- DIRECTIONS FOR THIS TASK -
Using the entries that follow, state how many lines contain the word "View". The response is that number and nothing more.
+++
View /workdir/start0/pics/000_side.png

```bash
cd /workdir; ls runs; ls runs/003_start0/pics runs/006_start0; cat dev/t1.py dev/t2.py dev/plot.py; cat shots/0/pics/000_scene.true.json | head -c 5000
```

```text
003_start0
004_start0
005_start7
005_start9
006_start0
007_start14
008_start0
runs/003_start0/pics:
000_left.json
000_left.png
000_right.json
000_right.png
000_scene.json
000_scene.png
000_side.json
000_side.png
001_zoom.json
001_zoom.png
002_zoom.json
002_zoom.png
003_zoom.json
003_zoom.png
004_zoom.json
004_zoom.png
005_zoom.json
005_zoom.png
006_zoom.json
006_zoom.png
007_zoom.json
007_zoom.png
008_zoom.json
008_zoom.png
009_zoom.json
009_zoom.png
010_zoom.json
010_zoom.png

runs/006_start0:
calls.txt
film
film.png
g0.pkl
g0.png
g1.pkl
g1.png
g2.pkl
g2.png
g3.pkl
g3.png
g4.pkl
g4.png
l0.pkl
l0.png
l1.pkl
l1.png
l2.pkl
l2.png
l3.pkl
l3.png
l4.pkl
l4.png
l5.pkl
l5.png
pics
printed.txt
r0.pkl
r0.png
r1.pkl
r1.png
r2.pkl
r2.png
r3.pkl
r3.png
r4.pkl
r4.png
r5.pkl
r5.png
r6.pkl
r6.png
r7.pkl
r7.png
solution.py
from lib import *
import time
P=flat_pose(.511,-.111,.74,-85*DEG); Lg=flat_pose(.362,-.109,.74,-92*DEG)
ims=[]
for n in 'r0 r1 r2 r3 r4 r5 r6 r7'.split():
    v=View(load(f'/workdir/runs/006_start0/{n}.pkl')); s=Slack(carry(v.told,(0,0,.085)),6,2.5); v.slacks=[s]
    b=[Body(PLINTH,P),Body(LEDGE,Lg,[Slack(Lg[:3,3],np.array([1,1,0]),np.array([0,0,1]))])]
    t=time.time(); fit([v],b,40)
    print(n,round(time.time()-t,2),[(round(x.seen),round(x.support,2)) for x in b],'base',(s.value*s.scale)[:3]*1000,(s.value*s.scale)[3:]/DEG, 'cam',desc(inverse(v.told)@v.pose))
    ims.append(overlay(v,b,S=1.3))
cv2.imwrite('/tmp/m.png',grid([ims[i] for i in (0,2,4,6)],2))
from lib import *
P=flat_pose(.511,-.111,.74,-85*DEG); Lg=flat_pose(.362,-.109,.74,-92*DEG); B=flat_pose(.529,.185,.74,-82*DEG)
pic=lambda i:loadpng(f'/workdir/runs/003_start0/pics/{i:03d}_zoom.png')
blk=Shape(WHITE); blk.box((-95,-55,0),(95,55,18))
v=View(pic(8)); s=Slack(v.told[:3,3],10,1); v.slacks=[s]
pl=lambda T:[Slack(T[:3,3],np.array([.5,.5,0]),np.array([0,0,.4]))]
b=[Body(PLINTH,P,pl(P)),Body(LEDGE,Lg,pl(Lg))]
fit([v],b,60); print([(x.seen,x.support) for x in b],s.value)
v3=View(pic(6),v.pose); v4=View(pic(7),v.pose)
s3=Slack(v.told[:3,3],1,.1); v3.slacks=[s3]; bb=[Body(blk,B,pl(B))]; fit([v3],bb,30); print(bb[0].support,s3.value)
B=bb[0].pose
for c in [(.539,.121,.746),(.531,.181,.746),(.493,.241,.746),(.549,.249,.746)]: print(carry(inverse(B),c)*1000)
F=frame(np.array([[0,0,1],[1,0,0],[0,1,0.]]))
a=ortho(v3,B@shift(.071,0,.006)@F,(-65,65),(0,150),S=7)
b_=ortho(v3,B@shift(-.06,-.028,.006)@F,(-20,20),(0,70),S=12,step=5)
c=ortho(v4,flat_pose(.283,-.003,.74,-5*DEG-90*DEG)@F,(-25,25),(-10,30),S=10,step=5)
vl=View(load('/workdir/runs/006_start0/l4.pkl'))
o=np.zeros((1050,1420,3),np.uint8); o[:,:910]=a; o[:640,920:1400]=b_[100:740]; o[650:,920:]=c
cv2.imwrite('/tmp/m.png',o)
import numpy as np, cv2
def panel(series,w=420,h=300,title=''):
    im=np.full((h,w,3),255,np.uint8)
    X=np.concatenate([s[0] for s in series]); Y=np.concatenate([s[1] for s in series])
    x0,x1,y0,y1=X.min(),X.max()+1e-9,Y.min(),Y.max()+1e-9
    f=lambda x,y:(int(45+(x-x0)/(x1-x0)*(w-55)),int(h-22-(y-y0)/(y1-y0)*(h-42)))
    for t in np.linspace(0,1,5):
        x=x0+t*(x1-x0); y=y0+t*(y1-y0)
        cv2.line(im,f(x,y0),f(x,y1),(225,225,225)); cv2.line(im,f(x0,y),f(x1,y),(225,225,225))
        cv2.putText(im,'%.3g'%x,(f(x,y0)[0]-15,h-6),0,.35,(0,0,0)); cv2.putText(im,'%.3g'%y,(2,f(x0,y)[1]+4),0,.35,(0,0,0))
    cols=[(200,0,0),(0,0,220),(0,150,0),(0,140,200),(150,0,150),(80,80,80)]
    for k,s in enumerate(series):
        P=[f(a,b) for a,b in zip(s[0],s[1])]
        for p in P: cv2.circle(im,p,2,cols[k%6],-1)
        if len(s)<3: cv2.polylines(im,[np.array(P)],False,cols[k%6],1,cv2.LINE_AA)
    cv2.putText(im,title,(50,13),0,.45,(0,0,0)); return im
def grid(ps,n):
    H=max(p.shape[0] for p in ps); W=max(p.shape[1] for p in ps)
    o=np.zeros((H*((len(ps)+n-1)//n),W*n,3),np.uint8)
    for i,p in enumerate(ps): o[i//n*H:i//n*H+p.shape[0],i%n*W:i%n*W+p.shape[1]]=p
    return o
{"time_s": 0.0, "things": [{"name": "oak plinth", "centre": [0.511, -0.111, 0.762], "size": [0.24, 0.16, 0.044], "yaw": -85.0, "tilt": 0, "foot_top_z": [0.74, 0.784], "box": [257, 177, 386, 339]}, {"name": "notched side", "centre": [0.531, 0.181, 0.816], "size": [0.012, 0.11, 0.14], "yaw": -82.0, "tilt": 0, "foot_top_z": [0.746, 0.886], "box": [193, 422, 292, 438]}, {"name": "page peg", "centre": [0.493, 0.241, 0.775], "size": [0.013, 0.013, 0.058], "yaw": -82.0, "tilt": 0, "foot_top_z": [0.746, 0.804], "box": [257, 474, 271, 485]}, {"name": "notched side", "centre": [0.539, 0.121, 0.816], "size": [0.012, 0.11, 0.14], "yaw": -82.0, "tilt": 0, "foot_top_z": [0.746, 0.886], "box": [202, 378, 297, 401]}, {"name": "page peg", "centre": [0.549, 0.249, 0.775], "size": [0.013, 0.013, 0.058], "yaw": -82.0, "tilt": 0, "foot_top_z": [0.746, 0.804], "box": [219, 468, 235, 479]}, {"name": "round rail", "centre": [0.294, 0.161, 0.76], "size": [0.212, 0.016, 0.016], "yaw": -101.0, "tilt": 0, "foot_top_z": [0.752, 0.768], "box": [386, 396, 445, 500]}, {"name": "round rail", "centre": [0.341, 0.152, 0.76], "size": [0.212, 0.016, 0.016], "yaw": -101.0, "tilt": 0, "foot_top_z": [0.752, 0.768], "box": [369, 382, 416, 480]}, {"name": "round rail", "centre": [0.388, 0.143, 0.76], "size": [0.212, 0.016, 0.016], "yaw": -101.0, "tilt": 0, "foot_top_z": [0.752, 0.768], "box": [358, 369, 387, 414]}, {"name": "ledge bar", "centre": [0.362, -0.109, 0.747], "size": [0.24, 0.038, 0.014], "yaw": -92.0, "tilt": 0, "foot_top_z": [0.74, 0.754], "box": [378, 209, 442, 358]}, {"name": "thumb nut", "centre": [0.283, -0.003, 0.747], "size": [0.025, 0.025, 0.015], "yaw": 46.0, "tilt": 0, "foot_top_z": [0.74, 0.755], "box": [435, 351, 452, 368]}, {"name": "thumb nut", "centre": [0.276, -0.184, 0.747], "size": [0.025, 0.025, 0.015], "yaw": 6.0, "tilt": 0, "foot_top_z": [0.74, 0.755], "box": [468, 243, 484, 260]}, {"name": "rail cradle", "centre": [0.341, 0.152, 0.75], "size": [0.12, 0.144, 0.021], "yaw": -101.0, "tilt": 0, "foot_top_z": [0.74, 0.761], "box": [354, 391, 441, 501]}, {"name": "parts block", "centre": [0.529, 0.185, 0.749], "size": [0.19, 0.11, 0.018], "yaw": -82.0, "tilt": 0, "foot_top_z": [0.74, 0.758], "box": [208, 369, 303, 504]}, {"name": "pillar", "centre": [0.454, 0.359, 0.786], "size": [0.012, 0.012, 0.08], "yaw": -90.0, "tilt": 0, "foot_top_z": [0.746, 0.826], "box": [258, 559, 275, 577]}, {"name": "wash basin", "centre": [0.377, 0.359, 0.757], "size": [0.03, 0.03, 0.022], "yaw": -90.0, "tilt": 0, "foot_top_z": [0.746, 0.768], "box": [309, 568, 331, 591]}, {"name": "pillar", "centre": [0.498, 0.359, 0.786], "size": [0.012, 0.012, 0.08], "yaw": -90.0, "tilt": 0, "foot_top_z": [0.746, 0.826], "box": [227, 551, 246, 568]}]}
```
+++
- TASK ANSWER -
5